Semenjak kejadian itu aku mulai dekat dengan si Dewa Ide. Berdiskusi banyak hal dari mulai panggung, naskah hingga filsafat. Aku sungguh menikmatinya. Dekat dan selalu berada di sisi bintang kampus ini. Nyaman sekali berada dengannya, semua ide mustahilku berlahan-lahan ia bantu untuk diwujudkan. Pada beberapa proyek teatrikalnya, tanpa segan ia melibatkanku. Jadilah aku yang dulu pemalu, pesimistis, dan selalu ketakutan berubah menjadi si konseptor penuh percaya diri.

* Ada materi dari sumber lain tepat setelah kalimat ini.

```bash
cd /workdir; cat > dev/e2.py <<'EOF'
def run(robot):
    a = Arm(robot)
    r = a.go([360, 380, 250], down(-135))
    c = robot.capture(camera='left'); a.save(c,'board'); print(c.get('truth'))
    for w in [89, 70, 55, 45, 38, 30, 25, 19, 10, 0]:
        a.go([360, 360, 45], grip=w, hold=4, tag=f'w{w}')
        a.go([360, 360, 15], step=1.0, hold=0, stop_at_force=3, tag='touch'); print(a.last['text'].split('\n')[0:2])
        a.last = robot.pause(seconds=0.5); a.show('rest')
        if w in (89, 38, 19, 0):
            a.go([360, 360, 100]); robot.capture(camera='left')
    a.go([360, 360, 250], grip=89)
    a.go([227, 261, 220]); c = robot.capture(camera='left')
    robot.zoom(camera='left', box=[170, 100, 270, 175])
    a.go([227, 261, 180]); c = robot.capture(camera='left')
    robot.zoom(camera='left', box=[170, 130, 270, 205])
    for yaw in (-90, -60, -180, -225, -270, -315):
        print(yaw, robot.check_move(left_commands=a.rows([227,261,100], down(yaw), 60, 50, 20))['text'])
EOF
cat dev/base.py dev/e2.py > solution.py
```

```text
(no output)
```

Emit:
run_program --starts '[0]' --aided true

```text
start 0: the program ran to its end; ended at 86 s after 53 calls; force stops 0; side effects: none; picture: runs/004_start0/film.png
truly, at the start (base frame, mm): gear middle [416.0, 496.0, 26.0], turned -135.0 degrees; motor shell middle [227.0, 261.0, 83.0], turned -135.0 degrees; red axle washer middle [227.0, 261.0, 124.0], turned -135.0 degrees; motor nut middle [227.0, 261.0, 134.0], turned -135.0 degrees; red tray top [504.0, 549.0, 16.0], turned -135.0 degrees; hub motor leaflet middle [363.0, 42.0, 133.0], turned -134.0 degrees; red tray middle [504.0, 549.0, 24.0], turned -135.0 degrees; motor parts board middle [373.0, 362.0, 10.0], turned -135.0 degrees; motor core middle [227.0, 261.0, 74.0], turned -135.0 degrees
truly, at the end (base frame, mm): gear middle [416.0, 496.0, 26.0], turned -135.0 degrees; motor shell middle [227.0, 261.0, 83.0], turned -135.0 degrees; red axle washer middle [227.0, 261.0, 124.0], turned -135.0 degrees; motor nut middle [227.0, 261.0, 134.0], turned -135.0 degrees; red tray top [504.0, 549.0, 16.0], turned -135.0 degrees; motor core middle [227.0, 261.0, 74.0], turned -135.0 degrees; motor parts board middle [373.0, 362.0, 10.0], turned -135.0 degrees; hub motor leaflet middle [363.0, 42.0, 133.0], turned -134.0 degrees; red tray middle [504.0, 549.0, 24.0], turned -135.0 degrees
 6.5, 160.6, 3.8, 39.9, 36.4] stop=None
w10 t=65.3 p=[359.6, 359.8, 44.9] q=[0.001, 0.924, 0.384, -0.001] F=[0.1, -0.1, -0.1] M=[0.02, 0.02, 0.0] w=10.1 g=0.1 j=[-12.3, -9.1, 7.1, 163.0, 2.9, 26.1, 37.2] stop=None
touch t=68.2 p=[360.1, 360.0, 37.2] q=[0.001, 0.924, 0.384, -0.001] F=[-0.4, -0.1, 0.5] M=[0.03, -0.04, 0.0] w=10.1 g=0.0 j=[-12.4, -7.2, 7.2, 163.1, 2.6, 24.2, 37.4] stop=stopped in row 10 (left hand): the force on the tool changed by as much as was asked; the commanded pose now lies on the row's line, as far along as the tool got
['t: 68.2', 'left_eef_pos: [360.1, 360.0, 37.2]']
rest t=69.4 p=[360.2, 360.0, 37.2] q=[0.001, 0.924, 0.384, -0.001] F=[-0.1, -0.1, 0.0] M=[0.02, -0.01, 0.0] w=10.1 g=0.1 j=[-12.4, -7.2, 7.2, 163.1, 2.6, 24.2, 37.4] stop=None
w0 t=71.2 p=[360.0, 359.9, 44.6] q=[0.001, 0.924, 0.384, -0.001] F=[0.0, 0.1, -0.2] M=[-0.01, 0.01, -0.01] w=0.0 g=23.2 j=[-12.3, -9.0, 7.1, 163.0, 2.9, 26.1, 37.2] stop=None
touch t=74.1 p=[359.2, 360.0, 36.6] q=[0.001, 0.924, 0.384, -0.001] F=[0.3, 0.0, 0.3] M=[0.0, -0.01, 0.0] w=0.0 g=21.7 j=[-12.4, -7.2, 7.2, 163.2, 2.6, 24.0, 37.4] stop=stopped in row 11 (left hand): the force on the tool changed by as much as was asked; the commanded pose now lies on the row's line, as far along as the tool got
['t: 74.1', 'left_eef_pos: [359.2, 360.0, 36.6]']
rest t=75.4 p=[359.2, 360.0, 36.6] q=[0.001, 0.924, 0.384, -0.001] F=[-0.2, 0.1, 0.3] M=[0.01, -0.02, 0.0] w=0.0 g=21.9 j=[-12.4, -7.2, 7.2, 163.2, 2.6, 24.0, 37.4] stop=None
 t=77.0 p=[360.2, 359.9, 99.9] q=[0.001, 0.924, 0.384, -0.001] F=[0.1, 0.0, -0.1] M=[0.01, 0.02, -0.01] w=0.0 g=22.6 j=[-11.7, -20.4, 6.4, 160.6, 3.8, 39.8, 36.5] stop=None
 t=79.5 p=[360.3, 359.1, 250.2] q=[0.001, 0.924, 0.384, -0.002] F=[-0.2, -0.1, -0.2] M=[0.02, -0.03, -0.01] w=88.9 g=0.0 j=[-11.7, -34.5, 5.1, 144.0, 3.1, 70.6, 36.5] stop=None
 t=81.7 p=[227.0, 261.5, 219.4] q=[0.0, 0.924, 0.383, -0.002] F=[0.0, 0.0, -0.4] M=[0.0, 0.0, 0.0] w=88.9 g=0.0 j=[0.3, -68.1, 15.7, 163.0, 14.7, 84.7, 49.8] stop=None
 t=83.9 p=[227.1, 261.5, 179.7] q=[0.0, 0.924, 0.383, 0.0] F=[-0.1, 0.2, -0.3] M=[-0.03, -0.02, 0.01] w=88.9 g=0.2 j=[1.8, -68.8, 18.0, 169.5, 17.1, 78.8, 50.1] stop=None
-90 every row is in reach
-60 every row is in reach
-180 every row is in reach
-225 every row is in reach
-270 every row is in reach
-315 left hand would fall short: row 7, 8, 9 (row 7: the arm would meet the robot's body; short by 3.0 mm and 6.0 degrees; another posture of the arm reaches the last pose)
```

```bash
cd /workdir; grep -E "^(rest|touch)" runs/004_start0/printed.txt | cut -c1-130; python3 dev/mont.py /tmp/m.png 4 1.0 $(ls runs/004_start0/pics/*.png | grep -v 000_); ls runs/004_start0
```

Sampai pada sebuah waktu. Ketika semua orang berlomba untuk turut serta dalam proyek ini. Ketika para sponsor berlomba-lomba untuk mensponsori acara megah ini. Ketika semua seniman dari seluruh dunia rela menyisihkan waktunya untuk datang melihat monolog paling hebat sepanjang tahun. Dengan arif Dudung menolakku untuk turut serta.

Aku hanya diam, menghujani Dudung dengan makian dalam hati. Beberapa hari aku tak bicara dengannya. Beberapa hari juga aku tak datang ke kampus. Hanya mengurung diri di dalam kamar dan terus menangis. Bagaimana mungkin ia tidak melibatkanku dalam proyek raksasa ini? Padahal ini adalah kesempatan yang kutunggu-tunggu untuk merealisasikan semua ideku.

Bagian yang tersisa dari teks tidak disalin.